Sera nodded. "Get me everything we have on Fulcrum's supply chain. Physical evidence priority. I want the quartermaster patch records, the mesh sourcing, and the transit shell's registration history."
"Already compiling."
"Threshold." Sera turned to him. "You are staying on this team. But I need to know now whether you answer to me or to whoever steps off that craft."
Threshold met her eyes. "I answer to the mandate. If the mandate says cooperate, I cooperate with you. If the mandate says detain, I detain."
"Honest."
"You would not trust me otherwise."
Sera almost smiled. "No. I would not."
Above them, through concrete and blast shutters and emergency lights, rotor noise grew louder.
Park's voice came through comms, pitched higher than usual. "Council craft on approach. Single occupant plus pilot. Identification signal reads... Arbiter-class."
Cho looked up sharply. "Arbiter is judicial rank. They sent a judge."
Threshold's face went carefully blank. "Not a judge. Arbiter-class means they sent someone with authority to make final determinations on site."
"Final determinations about what?" Park asked.
Threshold did not answer.
He did not need to.
Kai turned his back to the gate and felt that attention follow him like a finger tracing his spine.

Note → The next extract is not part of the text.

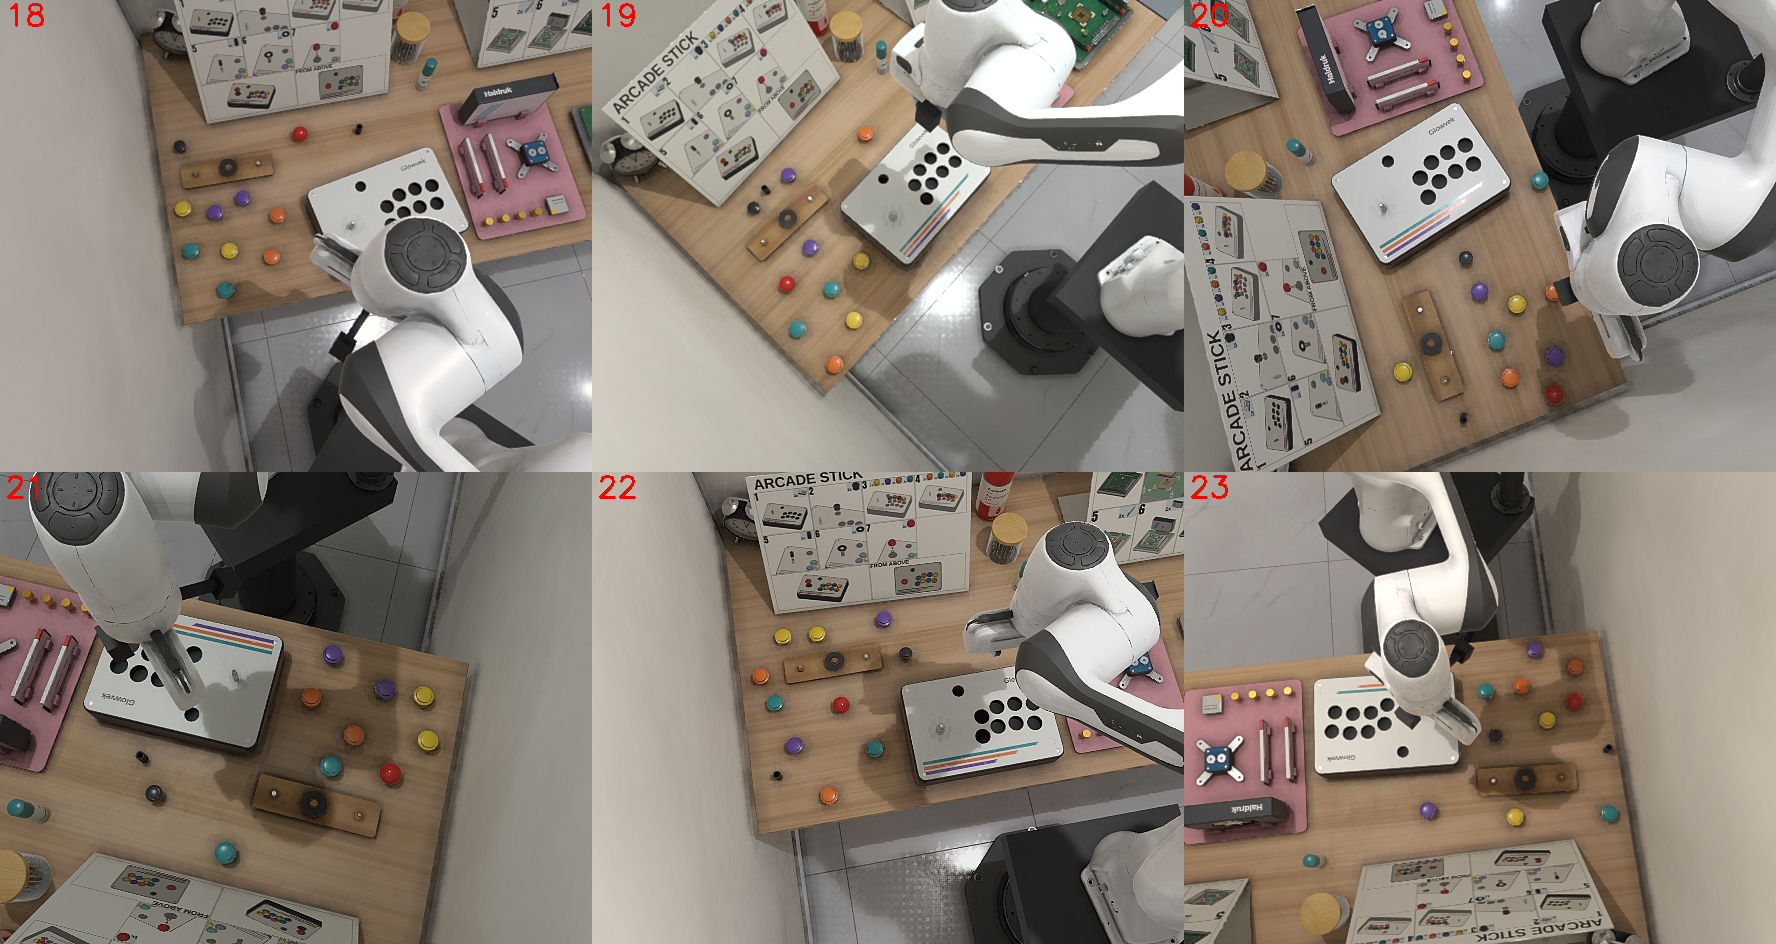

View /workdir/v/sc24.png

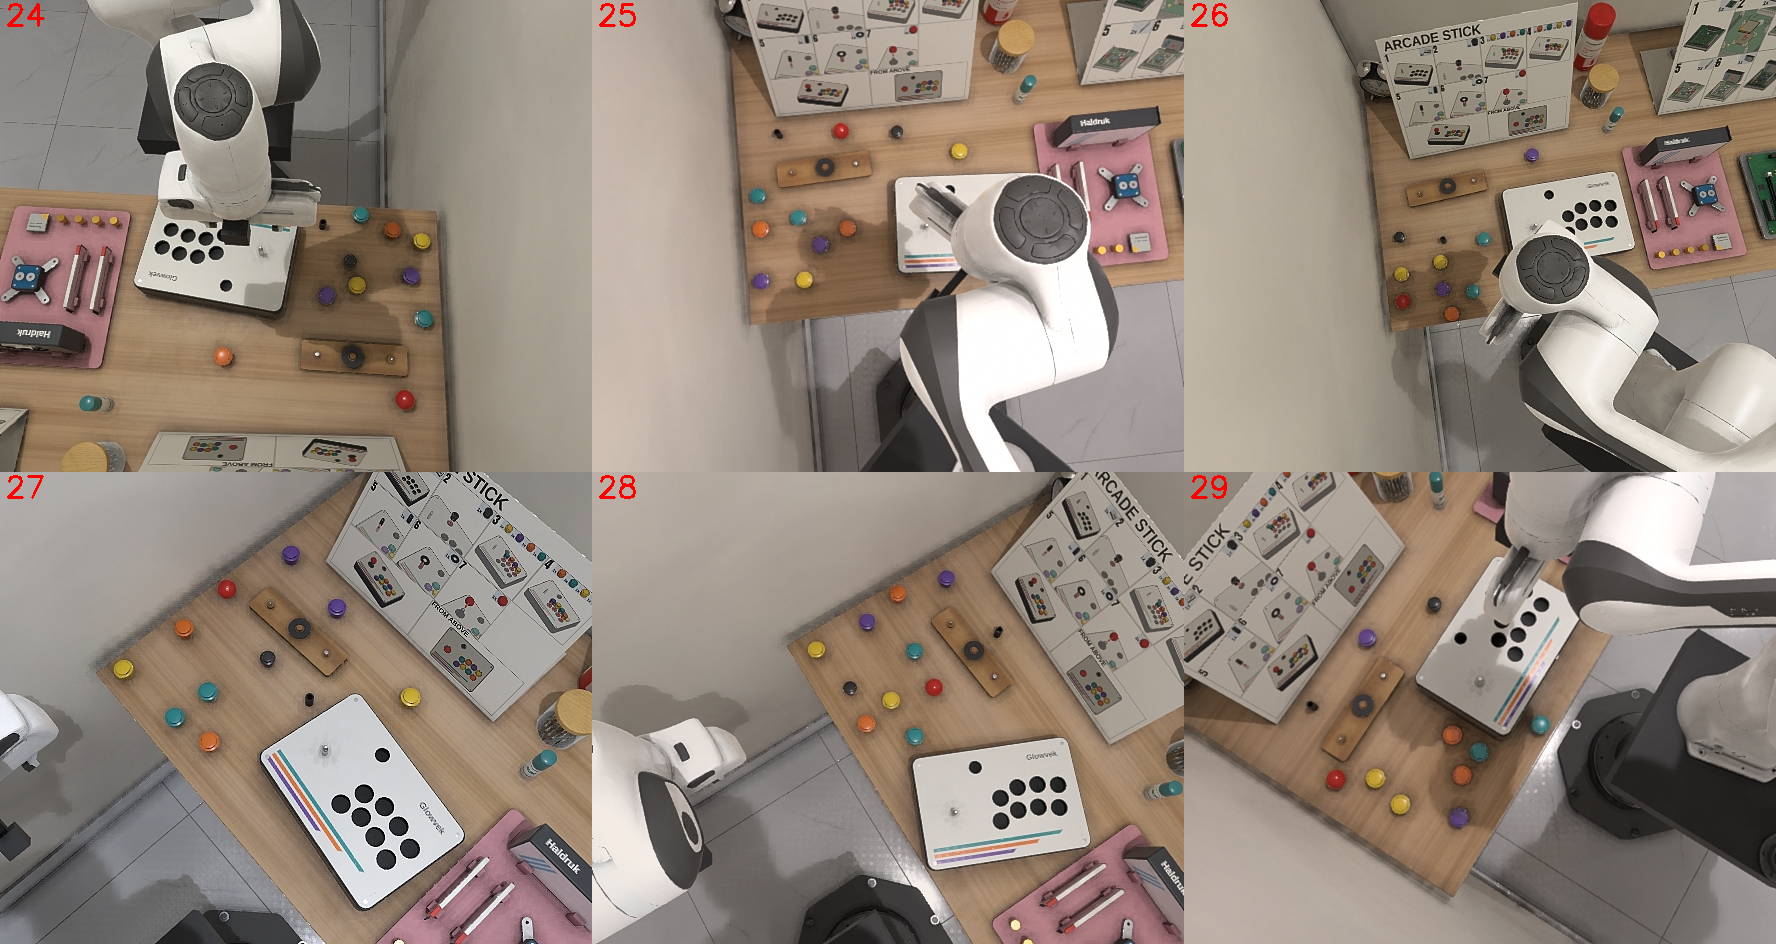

Seventy-two hours. A Council arbiter landing on the roof. A permanent gate that something was watching through. And no civilian identity to go home to even if home still existed in any way that mattered.
Sera caught his eye across the platform.
She did not say it would be fine. She did not say they would figure it out.
She checked her magazine, slapped it back in, and walked toward the stairs.
"Move," she said. "We've got three days to make ourselves too useful to kill."